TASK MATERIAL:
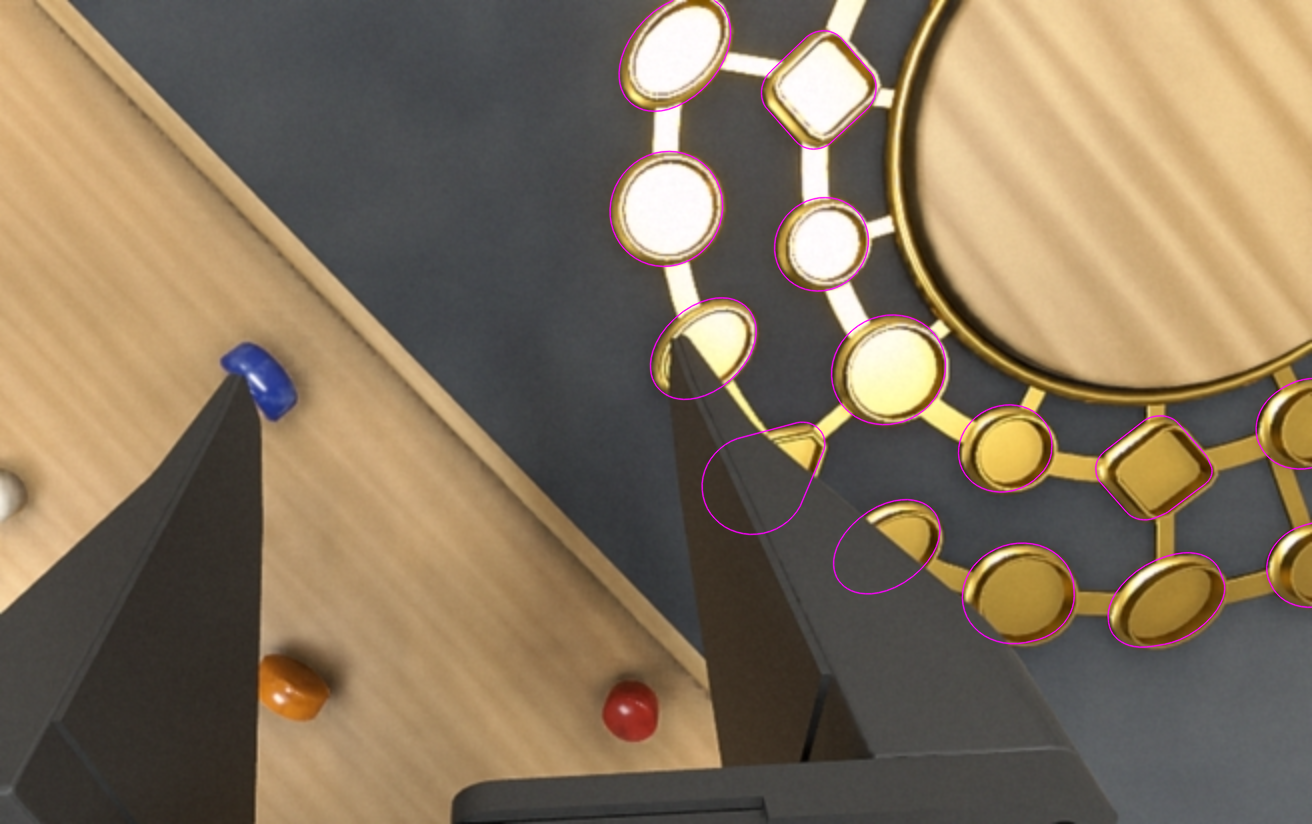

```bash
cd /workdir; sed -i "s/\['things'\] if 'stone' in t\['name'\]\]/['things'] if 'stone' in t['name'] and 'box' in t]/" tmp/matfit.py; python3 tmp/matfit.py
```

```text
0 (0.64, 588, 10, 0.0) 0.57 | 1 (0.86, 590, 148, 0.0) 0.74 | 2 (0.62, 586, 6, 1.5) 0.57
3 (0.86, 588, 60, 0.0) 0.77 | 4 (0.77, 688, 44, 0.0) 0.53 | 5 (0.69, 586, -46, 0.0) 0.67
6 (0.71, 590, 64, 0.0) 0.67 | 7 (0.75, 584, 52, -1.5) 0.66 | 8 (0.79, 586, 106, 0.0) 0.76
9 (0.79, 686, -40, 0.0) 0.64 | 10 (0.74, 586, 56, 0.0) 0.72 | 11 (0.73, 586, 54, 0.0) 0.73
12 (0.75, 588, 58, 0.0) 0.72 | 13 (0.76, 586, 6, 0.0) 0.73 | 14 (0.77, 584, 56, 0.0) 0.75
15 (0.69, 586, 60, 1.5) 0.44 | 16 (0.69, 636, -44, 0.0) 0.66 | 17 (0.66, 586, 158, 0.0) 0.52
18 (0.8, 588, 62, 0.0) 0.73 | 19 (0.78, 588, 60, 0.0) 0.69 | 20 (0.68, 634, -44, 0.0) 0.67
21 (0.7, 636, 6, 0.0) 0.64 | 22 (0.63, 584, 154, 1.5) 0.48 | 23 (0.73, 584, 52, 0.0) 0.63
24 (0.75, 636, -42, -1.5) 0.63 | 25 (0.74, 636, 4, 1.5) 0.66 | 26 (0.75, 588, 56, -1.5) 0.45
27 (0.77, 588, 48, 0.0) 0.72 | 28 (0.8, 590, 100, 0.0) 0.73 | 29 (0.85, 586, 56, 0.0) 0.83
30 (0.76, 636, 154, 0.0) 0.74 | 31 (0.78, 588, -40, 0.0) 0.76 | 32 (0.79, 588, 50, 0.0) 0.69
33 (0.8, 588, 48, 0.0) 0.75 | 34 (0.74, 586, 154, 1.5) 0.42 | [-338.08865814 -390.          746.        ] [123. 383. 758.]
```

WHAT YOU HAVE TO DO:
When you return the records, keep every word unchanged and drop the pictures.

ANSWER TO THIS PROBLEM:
```bash
cd /workdir; sed -i "s/\['things'\] if 'stone' in t\['name'\]\]/['things'] if 'stone' in t['name'] and 'box' in t]/" tmp/matfit.py; python3 tmp/matfit.py
```

```text
0 (0.64, 588, 10, 0.0) 0.57 | 1 (0.86, 590, 148, 0.0) 0.74 | 2 (0.62, 586, 6, 1.5) 0.57
3 (0.86, 588, 60, 0.0) 0.77 | 4 (0.77, 688, 44, 0.0) 0.53 | 5 (0.69, 586, -46, 0.0) 0.67
6 (0.71, 590, 64, 0.0) 0.67 | 7 (0.75, 584, 52, -1.5) 0.66 | 8 (0.79, 586, 106, 0.0) 0.76
9 (0.79, 686, -40, 0.0) 0.64 | 10 (0.74, 586, 56, 0.0) 0.72 | 11 (0.73, 586, 54, 0.0) 0.73
12 (0.75, 588, 58, 0.0) 0.72 | 13 (0.76, 586, 6, 0.0) 0.73 | 14 (0.77, 584, 56, 0.0) 0.75
15 (0.69, 586, 60, 1.5) 0.44 | 16 (0.69, 636, -44, 0.0) 0.66 | 17 (0.66, 586, 158, 0.0) 0.52
18 (0.8, 588, 62, 0.0) 0.73 | 19 (0.78, 588, 60, 0.0) 0.69 | 20 (0.68, 634, -44, 0.0) 0.67
21 (0.7, 636, 6, 0.0) 0.64 | 22 (0.63, 584, 154, 1.5) 0.48 | 23 (0.73, 584, 52, 0.0) 0.63
24 (0.75, 636, -42, -1.5) 0.63 | 25 (0.74, 636, 4, 1.5) 0.66 | 26 (0.75, 588, 56, -1.5) 0.45
27 (0.77, 588, 48, 0.0) 0.72 | 28 (0.8, 590, 100, 0.0) 0.73 | 29 (0.85, 586, 56, 0.0) 0.83
30 (0.76, 636, 154, 0.0) 0.74 | 31 (0.78, 588, -40, 0.0) 0.76 | 32 (0.79, 588, 50, 0.0) 0.69
33 (0.8, 588, 48, 0.0) 0.75 | 34 (0.74, 586, 154, 1.5) 0.42 | [-338.08865814 -390.          746.        ] [123. 383. 758.]
```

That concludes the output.